The story of Earth’s first animals may need rewriting after ancient fossils revealed an earlier start to complex life.

From butterflies to blue whales, corals, and worms, Earth is home to an incredible diversity of animals. How all of these animals evolved from earlier, simpler ancestors is one of the most exciting stories in the history book of life on our 4.5 billion-year-old planet.

A new study, published in Science Advances, adds crucial information to this story. Led by Scott Evans, assistant curator of invertebrate paleontology at the American Museum of Natural History, it draws on rare 567-million-year-old fossils to show animal evolution may have started far earlier than previously thought.

Long before life on land or even fish, Earth’s seafloor was home to large and complex animals.

The Ediacaran World and Its Three Fossil Chapters

Some of these soft-bodied and strange animals were shaped like pancakes. Others were more like soft tubes or spirals that pressed into the mud.
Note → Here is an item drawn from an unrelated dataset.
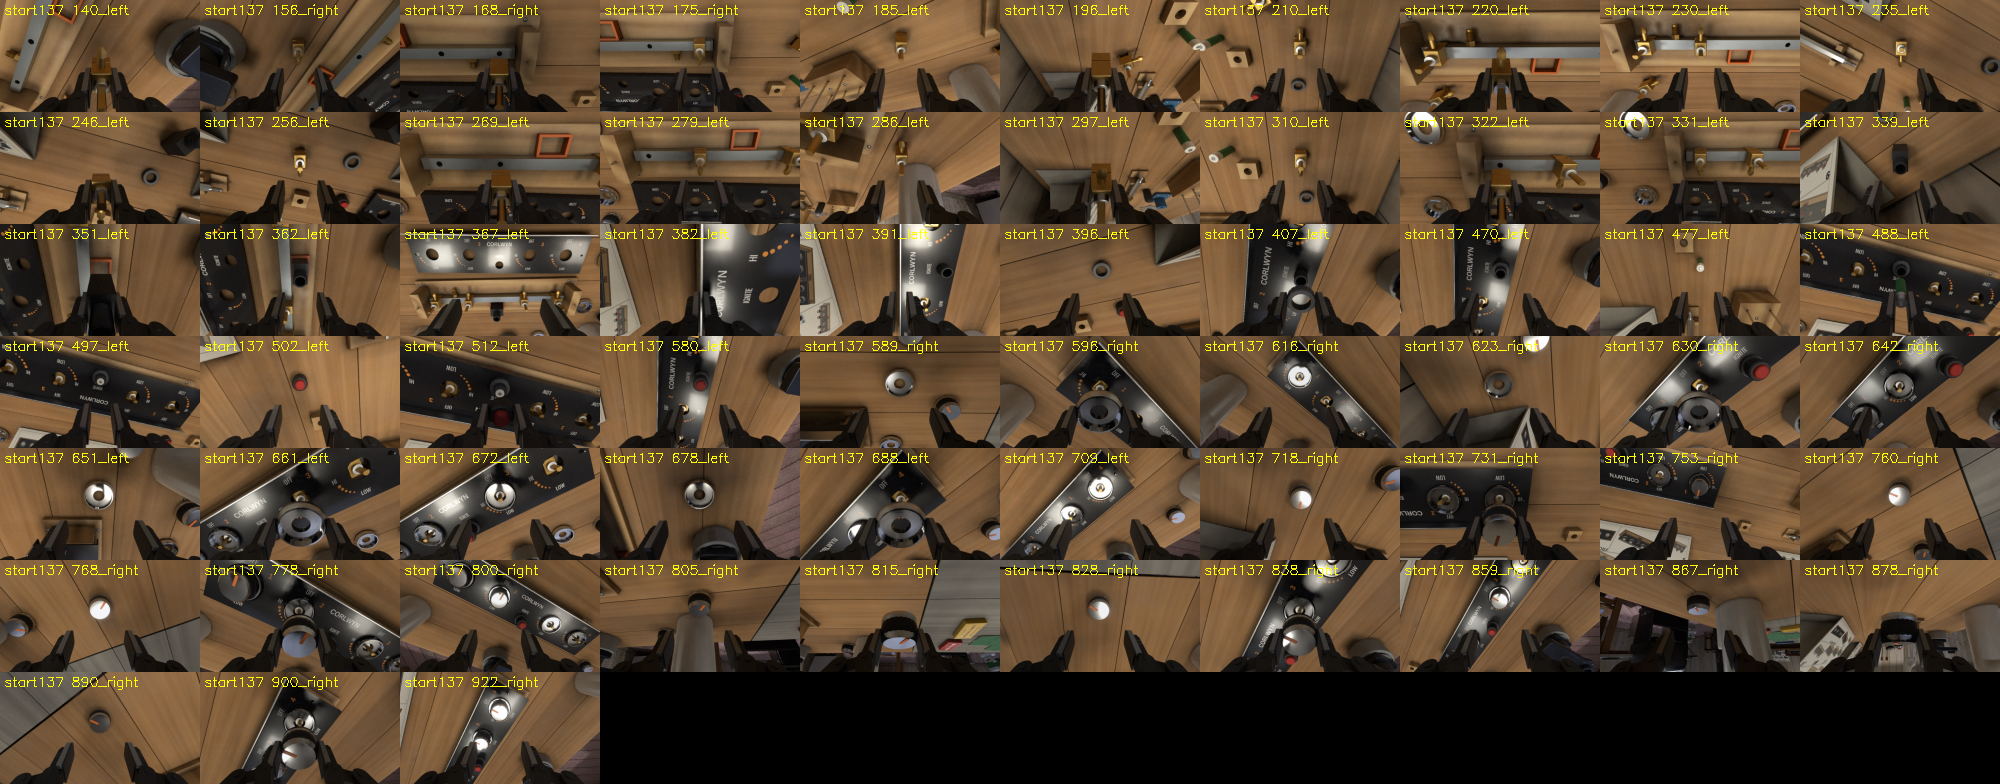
We call this time, from about 635 to 538 million years ago, the Ediacaran Period. Do animals from this period represent our ancient ancestors before the Cambrian explosion, which produced most of the basic groups of animals we know today? Or are they failed evolutionary experiments?

Mountain Site in Canada’s Northwest Territories
The site in Canada’s Northwest Territories where researchers have uncovered a wide diversity of fossils. Credit: Scott Evans

To help us answer these questions, we divide the Ediacaran fossil record into three broad chapters: the Avalon, White Sea, and Nama assemblages. Each represents a distinctive community of Ediacaran animals that tend to appear at different times and in different environments.

These chapters help scientists track how early animal life changed from mostly deep-water organisms that were stuck in mud to more diverse shallow-water communities that included animals.

Ancient Fossils Rewrite the Timeline

The Avalon assemblage is the oldest chapter, dominated by simple yet strange deeper-water organisms. The White Sea assemblage is the middle chapter. It is characterized by larger, more varied animals, including forms such as the famous Dickinsonia, a ribbed, oval organism a bit like a quilted placemat. The Nama assemblage comes last and includes some of the earliest animals with hard, shell-like parts.

The team behind the new study combined fossil hunting with geological detective work. They collected and photographed fossil-bearing rocks from the remote Mackenzie Mountains in Canada, compared the fossils with other Ediacaran organisms, and studied nearby rocks to reconstruct where and when these animals lived.

Remarkably, several of the fossils, with frond-like forms, segmented and quilted bodies, resembled those from the White Sea assemblage. That matters because the White Sea animal community was previously best known from famous sites in Russia and Australia.

The new fossils show that similar communities had also reached the deep waters of Laurentia, the ancient continent that included much of present-day North America.

Ediacaran Ecosystem
A reconstruction of an Ediacaran ecosystem. Credit: Ryan Schwark/Wikimedia, CC BY

Deep Oceans May Have Been Animal Evolution’s Cradle

In early animal evolution, a few million years can matter. The fossil-bearing rocks appear to correlate with nearby layers dated at about 567–566 million years old.

If that correlation is correct, this makes the community considerably older than the classic White Sea assemblage, which is usually placed at about 560–550 million years ago. Their discovery pushes back the timing of some important early animals, including mobile forms such as Dickinsonia.

It also dramatically changes the environmental picture.

White Sea-type fossils are usually associated with shallower marine settings. But these rocks suggest the Canadian animals lived in a deep-water slope environment. Together, that implies these early animal communities were both more geographically widespread and more environmentally flexible than previously recognized.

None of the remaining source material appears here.